Duck Dynasty, Free Speech, and the American Collective Unconscious

After some reluctance, I decided it was important for me to weigh in on the Duck Dynasty controversy involving Phil Robertson and his off-the-cuff remarks regarding gays and African Americans. Robertson’s equation of homosexuality to bestiality is incorrect. The biblical passages dealing with homosexuality pertain to (1) homosexual rape, or (2) the sexual exploitation of male minors. The Bible has nothing to say about loving homosexual couples whatsoever. Such a social reality did not exist by the time the Bible was written.

“If a man lies with a male as he lies with a woman, both of them have committed an abomination.” (Leviticus 20:13). Note that the text does not say “if a male lies with a man …” I believe this is one of the first statements in the Torah against pedophilia.

“You shall not lie with a male as with a woman. It is an abomination. Nor shall you mate with any animal, to defile yourself with it. Nor shall any woman stand before an animal to mate with it. It is perversion. ‘Do not defile yourselves with any of these things; for by all these the nations are defiled, which I am casting out before you” (Leviticus 18:22-24.) This passage is reminiscent of what the Sodomites attempted to do to Lot’s angelic guests when he practiced hospitality. Such sexually exploitative behavior is indeed an “abomination.”

Phil Robertson is not a Bible scholar; he interprets the Bible literally like millions of Christians do.
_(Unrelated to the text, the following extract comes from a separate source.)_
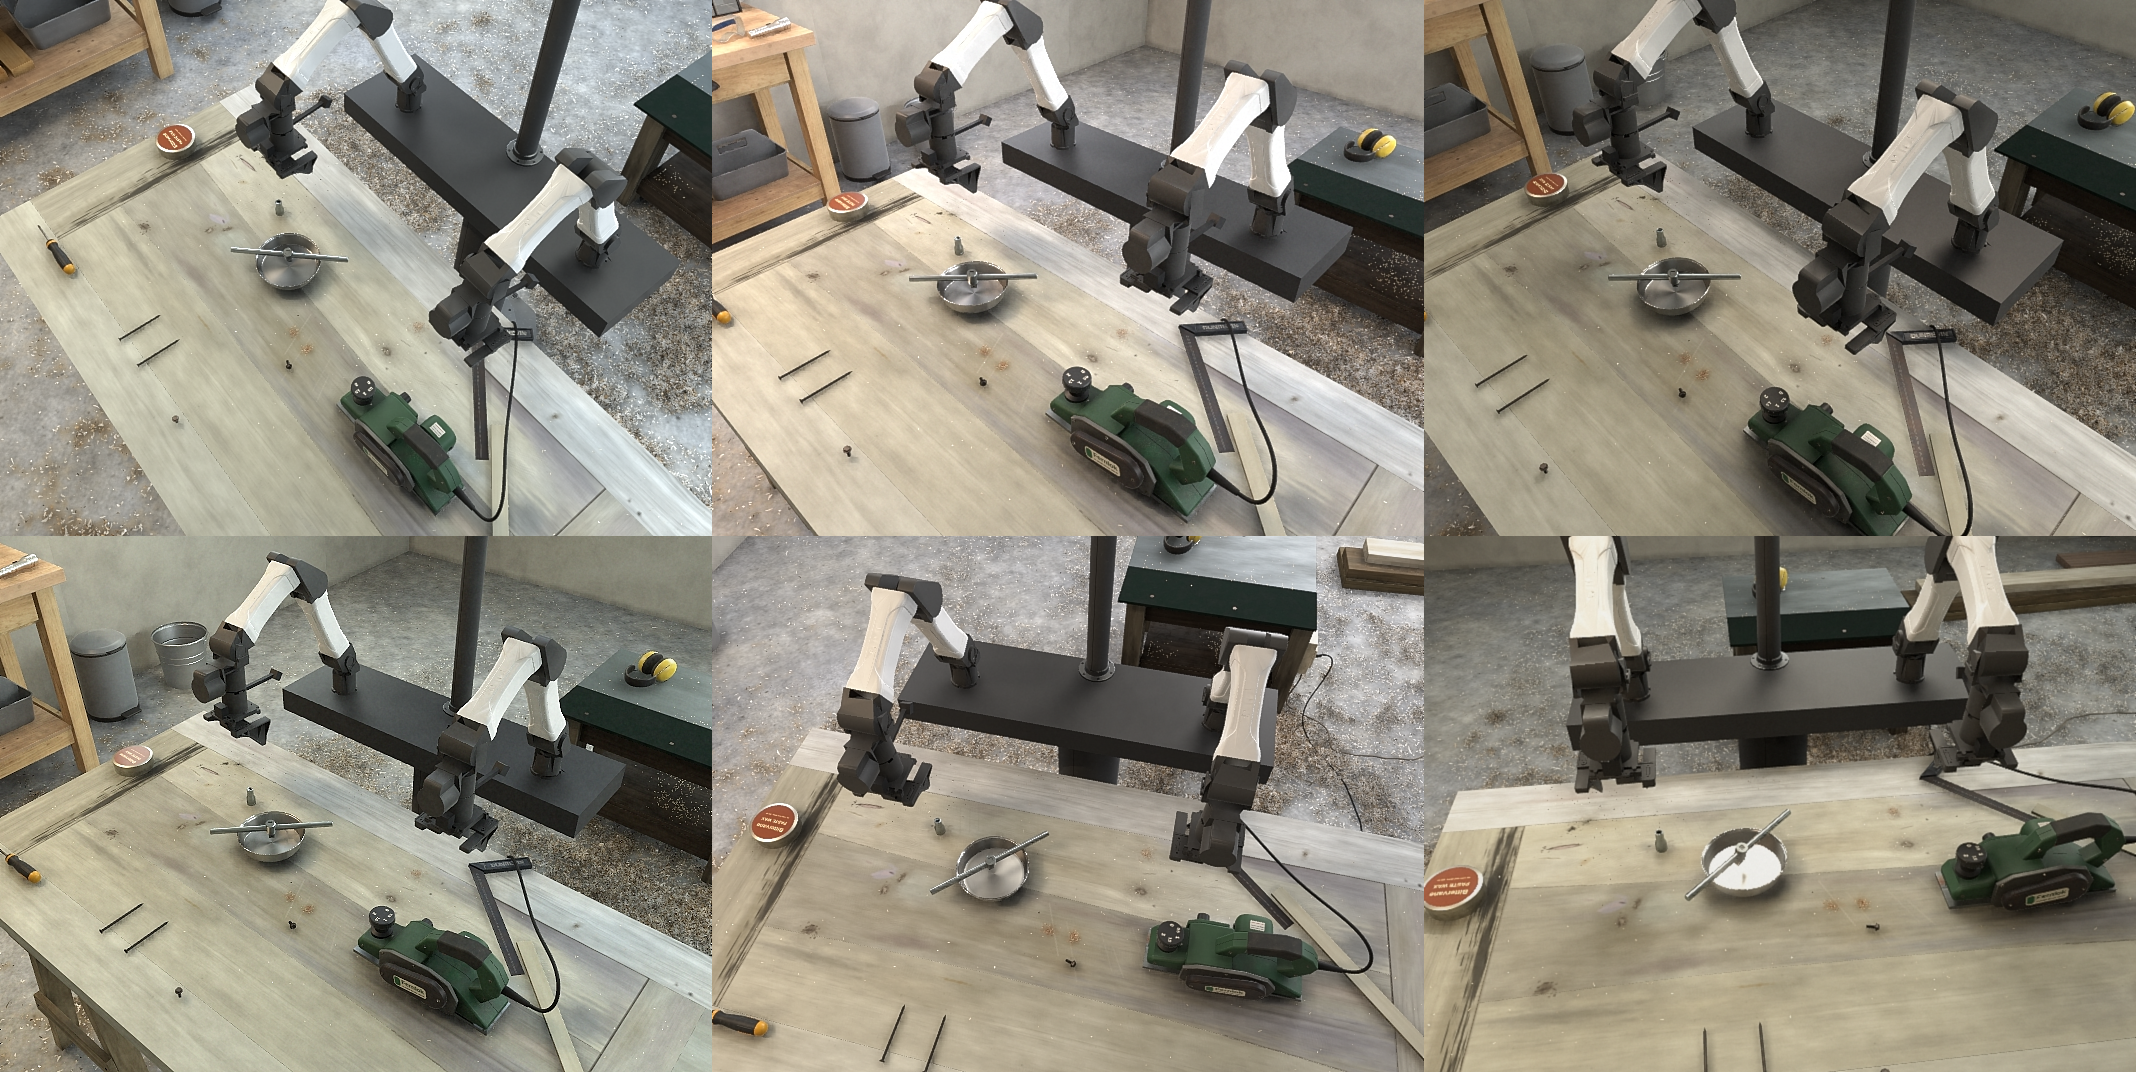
It is this writer’s opinion that people are entitled to believe what they wish when it comes to the  Bible. We do not have to agree or accept their interpretations.

Personally, I do not care for the Religious Right and their Christian agenda for America—especially whenever it involves the likes of Sarah Palin and her ilk. In my opinion, people like her give a bad name to conservatives and independents. The political left is actually making Robertson into a folk-hero. I think the religious right ought to think twice about making Robertson into one of their patron saints.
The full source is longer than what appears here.